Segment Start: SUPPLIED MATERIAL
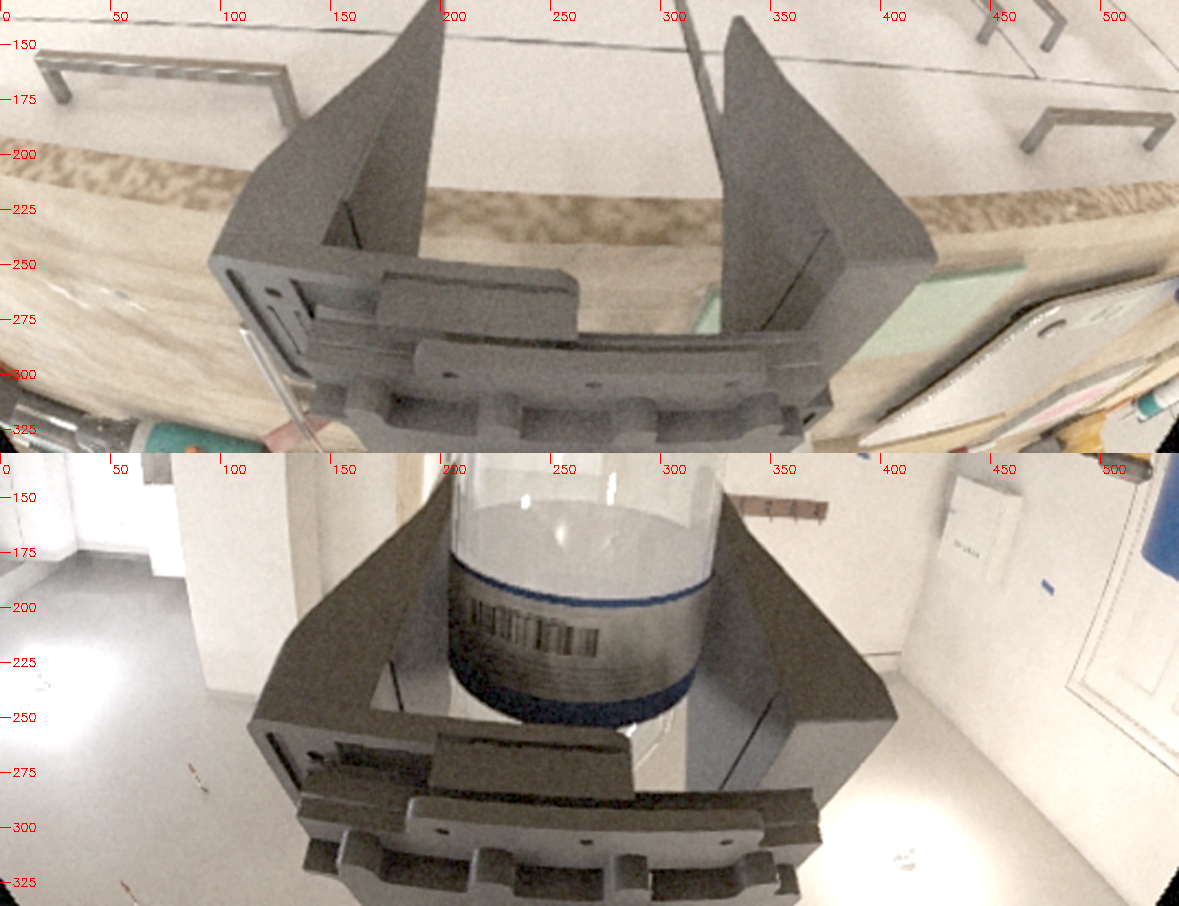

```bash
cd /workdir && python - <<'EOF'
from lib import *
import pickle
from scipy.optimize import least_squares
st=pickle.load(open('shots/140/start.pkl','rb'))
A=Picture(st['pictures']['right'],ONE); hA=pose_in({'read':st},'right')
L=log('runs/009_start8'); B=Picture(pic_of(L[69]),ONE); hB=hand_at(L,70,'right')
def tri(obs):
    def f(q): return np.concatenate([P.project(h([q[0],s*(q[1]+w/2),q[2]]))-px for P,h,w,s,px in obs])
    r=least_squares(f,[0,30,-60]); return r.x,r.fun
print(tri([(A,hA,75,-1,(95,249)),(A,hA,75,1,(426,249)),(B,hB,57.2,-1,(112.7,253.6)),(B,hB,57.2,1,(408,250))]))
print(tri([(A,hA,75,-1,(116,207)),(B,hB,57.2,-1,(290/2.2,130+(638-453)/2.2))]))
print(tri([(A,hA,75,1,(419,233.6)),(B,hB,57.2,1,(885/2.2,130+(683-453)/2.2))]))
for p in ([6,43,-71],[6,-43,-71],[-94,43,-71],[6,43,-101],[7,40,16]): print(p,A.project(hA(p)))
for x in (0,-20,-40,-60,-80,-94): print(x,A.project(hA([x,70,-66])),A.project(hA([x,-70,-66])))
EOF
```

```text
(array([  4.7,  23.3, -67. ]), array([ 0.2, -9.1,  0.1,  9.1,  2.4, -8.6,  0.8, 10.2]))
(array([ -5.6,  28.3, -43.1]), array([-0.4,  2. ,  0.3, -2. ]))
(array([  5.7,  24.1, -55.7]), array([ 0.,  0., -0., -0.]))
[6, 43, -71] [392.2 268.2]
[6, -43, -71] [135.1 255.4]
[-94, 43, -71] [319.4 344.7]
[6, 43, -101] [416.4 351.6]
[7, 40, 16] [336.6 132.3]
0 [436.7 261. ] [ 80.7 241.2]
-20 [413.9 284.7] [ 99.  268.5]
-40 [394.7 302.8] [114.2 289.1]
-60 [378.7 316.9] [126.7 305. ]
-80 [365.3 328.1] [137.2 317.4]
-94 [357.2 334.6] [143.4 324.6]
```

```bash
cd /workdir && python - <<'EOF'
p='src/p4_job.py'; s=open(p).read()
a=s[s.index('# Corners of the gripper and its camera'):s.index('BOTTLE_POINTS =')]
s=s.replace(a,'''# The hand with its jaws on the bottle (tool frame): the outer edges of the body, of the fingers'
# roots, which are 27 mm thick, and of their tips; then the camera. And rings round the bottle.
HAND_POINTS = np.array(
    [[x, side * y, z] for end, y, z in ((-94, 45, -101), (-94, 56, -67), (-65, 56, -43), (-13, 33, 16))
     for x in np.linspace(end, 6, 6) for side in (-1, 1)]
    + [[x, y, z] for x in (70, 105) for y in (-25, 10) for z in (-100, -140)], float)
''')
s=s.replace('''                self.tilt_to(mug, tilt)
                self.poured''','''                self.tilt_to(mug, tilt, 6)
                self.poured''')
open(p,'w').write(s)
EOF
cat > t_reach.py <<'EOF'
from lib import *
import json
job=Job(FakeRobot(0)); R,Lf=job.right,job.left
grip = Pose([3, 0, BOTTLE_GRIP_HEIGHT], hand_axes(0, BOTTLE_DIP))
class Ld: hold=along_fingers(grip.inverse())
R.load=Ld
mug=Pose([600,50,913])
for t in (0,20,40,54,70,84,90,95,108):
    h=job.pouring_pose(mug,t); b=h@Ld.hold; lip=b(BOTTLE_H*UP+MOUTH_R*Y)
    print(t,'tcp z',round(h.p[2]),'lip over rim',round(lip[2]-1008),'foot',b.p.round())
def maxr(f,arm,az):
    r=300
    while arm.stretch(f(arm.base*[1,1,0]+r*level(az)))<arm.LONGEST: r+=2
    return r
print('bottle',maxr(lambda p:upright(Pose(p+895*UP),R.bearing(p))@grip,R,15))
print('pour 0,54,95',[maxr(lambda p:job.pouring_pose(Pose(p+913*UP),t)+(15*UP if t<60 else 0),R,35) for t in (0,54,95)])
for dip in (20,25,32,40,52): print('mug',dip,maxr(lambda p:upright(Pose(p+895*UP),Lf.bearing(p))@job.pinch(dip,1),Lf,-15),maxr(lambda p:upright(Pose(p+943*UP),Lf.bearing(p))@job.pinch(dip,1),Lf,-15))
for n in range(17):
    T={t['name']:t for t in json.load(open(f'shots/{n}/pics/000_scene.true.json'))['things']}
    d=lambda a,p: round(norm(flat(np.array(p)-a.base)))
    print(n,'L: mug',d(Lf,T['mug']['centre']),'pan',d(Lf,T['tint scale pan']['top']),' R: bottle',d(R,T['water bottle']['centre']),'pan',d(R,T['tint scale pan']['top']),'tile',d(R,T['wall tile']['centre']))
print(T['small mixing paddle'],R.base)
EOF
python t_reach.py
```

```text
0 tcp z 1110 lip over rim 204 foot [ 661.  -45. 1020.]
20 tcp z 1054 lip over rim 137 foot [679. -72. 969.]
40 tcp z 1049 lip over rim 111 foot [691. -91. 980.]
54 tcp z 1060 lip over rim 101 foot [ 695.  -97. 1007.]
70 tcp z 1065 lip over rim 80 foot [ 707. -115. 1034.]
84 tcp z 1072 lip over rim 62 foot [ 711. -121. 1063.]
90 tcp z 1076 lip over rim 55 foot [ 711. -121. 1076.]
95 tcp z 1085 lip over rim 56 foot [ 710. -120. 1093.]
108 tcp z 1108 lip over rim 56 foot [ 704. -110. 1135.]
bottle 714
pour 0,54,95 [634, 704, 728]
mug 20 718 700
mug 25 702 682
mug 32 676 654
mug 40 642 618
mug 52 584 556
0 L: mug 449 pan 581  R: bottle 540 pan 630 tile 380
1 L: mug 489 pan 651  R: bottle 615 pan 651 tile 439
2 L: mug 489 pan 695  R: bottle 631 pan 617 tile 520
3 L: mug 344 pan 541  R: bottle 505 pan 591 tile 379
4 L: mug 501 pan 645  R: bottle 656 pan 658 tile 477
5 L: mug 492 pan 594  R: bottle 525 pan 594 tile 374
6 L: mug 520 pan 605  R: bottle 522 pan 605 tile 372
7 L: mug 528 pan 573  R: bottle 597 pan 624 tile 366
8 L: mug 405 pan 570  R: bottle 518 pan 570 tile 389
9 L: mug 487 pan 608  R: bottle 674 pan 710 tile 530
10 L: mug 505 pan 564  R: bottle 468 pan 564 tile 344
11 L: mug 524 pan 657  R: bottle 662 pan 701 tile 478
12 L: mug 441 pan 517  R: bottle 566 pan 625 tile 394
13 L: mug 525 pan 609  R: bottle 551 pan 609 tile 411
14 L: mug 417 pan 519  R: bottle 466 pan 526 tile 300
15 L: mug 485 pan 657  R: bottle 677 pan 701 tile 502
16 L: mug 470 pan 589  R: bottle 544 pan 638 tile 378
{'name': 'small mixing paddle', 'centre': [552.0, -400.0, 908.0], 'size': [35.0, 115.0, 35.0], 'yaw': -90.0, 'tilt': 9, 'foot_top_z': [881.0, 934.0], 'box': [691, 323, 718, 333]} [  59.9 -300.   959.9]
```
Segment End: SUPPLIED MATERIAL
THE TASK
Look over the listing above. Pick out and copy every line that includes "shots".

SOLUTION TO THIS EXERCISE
st=pickle.load(open('shots/140/start.pkl','rb'))
    T={t['name']:t for t in json.load(open(f'shots/{n}/pics/000_scene.true.json'))['things']}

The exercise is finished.